その中でも、私にとって柿は特別な存在であった。
昔は、今日のように甘い果物は少なかったから、おそらく昔の果物の中では柿が一番糖度が高かったのではないかと思う。
柿にも種類が沢山あるが、私が好きなのは、和歌山の種無し柿や新潟の庄内柿が好きなのだ。平べったくて四角い形の柿である。しかも固いシャキシャキしたのが好きで、柔らかくなってべチャべチャになったのは好みではない。

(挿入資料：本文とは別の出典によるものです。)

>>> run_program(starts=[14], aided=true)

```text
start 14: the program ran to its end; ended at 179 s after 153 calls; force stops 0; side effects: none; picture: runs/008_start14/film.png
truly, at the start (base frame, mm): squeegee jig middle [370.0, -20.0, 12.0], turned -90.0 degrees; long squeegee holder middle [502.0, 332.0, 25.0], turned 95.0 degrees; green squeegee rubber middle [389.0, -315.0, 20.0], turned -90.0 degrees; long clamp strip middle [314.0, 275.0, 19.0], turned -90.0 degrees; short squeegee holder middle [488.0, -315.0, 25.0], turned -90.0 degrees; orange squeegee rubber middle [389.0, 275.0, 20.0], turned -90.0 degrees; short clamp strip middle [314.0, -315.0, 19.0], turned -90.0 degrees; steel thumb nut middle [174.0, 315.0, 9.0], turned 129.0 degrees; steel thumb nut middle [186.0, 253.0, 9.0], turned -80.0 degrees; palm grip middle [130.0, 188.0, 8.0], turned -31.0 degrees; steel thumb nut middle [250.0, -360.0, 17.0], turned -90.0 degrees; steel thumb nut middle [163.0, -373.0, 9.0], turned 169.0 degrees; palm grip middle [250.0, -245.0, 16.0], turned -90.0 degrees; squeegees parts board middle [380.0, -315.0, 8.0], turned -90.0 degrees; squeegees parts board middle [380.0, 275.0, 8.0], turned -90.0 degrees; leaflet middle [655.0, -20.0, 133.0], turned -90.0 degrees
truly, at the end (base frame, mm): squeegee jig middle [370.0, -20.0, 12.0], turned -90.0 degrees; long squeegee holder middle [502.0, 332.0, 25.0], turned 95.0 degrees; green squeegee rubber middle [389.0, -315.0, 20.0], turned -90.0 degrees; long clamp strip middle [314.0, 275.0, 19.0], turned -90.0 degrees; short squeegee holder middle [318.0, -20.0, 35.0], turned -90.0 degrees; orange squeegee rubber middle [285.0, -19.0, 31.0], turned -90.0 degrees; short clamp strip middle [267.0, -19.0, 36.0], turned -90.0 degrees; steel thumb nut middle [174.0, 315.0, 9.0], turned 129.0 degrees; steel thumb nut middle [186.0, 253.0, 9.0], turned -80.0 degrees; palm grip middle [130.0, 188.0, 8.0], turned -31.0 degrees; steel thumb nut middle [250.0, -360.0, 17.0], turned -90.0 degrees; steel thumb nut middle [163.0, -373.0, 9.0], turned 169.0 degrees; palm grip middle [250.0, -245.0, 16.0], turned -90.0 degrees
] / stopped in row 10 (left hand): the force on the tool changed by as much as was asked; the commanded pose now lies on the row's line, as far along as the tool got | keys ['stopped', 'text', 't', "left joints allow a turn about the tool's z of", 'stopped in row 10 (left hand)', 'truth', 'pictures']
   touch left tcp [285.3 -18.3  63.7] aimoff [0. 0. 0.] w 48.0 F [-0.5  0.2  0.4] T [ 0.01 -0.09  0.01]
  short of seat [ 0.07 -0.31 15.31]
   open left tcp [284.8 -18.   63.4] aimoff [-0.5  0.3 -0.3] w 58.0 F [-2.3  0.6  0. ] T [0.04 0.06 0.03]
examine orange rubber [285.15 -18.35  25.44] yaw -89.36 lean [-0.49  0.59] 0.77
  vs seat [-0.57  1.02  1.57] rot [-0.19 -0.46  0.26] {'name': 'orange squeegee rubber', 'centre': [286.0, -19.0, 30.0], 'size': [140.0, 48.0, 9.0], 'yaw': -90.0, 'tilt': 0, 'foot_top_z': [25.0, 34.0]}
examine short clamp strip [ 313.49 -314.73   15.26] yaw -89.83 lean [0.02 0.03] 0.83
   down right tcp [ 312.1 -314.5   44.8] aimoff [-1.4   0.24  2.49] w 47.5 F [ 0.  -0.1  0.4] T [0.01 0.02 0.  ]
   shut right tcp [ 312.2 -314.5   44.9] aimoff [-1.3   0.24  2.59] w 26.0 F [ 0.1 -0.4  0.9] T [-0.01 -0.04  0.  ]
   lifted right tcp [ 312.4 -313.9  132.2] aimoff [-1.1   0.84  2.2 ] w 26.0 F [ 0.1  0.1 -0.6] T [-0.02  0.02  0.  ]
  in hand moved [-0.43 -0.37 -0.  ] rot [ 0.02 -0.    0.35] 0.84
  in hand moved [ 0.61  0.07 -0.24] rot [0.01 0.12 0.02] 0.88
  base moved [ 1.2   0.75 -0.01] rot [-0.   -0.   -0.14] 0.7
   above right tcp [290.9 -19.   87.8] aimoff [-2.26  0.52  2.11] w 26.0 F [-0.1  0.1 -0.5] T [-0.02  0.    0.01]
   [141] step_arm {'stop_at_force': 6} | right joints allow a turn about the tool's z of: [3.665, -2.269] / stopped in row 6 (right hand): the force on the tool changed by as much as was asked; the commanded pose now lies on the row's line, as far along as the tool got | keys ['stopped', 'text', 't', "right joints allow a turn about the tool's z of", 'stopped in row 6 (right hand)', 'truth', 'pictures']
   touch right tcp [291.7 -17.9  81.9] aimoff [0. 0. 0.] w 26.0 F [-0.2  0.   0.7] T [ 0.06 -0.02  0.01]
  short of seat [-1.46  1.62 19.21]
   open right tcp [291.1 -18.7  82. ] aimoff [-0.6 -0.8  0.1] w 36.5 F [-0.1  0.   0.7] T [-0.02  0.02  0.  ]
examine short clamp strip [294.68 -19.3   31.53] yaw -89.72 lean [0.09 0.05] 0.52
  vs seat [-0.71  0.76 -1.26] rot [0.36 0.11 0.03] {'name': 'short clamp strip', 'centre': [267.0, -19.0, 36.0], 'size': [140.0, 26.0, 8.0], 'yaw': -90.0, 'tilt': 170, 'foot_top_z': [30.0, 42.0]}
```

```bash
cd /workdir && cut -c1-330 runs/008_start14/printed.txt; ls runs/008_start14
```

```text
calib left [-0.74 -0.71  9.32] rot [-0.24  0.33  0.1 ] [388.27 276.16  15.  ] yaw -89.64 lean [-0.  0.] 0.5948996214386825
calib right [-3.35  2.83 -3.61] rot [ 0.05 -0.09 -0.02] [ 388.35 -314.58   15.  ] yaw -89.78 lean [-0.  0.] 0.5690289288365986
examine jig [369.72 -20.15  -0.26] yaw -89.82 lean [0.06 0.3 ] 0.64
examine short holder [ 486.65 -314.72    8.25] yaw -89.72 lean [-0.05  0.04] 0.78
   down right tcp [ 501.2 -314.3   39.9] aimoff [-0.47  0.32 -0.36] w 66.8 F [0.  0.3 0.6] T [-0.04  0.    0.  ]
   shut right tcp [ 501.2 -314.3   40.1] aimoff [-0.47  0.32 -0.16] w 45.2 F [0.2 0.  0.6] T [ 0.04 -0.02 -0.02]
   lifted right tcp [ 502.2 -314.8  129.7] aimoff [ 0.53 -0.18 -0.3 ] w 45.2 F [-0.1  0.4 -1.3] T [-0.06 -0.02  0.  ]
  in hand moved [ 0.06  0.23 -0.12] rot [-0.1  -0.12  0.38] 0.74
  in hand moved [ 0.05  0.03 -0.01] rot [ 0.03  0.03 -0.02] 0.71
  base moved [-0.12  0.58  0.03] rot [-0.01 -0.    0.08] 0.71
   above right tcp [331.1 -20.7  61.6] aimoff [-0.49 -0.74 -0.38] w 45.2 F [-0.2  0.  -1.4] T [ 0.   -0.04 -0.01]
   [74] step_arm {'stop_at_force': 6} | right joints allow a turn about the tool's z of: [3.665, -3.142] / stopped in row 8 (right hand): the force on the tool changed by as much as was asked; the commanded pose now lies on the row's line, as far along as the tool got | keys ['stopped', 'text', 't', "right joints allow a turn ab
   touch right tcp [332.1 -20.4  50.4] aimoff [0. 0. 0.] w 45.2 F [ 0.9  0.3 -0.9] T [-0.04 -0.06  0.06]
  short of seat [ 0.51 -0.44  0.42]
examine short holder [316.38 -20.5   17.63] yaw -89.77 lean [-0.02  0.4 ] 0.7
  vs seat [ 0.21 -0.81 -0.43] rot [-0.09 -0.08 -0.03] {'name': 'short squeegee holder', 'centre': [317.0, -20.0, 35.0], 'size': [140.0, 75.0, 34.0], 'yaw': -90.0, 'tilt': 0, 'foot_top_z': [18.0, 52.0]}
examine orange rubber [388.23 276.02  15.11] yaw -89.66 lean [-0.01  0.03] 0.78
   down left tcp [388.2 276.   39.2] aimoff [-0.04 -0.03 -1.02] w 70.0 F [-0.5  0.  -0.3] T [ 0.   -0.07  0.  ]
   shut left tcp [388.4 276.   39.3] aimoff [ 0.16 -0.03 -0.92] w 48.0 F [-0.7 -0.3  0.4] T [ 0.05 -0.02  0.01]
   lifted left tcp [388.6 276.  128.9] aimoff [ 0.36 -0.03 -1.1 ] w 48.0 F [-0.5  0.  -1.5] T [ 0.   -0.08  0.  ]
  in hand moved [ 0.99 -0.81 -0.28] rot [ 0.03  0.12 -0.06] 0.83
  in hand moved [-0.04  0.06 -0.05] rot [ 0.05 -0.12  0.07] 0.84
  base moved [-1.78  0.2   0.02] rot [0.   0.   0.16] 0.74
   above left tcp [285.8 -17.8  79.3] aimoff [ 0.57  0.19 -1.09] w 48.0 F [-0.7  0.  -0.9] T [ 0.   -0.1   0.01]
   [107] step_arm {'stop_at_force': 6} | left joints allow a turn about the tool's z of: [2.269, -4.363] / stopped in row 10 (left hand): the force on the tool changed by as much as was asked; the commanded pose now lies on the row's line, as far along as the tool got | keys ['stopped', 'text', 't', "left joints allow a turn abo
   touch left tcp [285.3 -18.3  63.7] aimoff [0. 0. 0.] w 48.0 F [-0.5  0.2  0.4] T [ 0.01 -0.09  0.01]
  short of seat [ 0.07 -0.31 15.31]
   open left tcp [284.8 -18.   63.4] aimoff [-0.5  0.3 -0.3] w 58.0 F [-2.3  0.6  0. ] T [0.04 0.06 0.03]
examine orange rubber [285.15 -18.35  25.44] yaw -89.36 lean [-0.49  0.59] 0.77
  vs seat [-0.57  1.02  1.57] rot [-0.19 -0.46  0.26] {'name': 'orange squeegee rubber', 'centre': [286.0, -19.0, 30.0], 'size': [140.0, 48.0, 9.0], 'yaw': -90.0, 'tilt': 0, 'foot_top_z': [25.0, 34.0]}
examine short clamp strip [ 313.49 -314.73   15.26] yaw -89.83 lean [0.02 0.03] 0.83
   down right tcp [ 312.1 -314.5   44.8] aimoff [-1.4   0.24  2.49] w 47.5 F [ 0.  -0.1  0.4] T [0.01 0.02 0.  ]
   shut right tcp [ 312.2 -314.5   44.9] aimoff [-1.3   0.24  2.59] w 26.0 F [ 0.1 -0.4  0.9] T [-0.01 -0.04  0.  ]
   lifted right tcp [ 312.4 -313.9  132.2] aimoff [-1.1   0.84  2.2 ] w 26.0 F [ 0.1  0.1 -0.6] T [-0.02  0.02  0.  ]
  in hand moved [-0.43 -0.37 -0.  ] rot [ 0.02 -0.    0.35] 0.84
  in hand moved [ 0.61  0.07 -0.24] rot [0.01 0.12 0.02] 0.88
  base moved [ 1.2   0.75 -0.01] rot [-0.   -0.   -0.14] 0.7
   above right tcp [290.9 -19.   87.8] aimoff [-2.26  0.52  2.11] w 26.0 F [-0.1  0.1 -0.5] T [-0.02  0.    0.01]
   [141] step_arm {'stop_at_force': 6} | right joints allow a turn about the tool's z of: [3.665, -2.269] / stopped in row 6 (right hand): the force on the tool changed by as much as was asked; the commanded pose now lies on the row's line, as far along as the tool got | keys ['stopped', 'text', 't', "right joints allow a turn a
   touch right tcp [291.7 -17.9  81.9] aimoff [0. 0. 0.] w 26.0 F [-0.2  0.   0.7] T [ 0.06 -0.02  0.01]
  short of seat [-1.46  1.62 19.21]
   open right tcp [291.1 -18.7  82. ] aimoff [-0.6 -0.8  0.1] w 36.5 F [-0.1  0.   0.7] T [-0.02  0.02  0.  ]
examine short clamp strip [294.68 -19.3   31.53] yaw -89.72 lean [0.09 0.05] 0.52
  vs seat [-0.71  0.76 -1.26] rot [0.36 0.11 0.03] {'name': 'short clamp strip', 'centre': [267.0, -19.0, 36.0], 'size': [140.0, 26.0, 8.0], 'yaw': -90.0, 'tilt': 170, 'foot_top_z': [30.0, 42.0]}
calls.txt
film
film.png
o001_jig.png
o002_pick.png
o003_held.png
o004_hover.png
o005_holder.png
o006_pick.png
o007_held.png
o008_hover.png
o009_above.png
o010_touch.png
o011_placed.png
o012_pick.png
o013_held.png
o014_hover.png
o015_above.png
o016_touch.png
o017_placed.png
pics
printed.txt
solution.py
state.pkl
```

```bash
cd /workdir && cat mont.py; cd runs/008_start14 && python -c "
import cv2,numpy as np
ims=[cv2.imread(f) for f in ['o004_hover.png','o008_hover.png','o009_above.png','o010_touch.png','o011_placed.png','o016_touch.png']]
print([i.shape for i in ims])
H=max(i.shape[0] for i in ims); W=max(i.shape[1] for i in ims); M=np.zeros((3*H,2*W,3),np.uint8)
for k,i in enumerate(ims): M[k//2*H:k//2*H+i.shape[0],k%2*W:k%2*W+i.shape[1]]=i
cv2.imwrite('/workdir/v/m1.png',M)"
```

祖父は山梨県の出身なので、山梨の知人から、庄内柿よりやや大型の似た形をしている富有柿が毎年送られてくるが、こちらの柿の甘さはいまいち好きではない。また、干し柿にするような先の細くなっている柿はあまり好きではない。私は好みがうるさいのである。
死んだ父の柿の好みは私と逆で、崩れそうに柔らかくなった柿をズズッ〜とすすって食べるのが好きだった。親子でも好みがまったく違ったのだ。
私の好きな庄内柿は、昔は渋柿がかなり混じっていた。当時の見分け方として皮がまだ薄緑色をしているものは、米びつの中に入れて渋みを取ってから食べたものだ。ここ最近の柿で渋柿に当たることはなかった。品種改良でもしたのだろうか?たとえ、まだ薄緑色の皮の柿であっても渋柿ではない。
昨晩の夕食時に、母が2個の柿を持って来てデザートに食べようと言う。一個は柔らかくなる寸前の朱色になった柿、もう一個はまだ色が薄い固い柿である。
当然ながら、朱色の柿の方が甘かろうと思い、薄い色の固そうな柿から先に食べたらこれが甘くて美味しかった。母も妻も同じ様に考えたのだろう私と同じに薄い色の柿から先に食べたのであった。
次に朱色の丁度美味しそうな柿を口にしたら、何とこれが強烈に渋い柿であった。渋柿に当たったのは久し振りのことだ。
口の中の歯の表面に柿の渋みがネットリと張り付くような感覚がする。すぐにウェッと吐き出して口をゆすいだがなかなか取れない。不幸なことに私が一番先に朱色の柿を口にしてしまったのである。
完全に熟しているように見えたのに・・・。
母は朱色に熟した柿を口にするのを止めた。妻に、少しだけ食べてごらんと言ったら、妻は一口だけ食べて確かに渋いと確かめてから、そのまま食べずに捨てた。
柿の渋さは、口の中に後々まで残るのが何とも厄介なのだ。
久し振りに渋柿を口にして昔を思い出した次第である。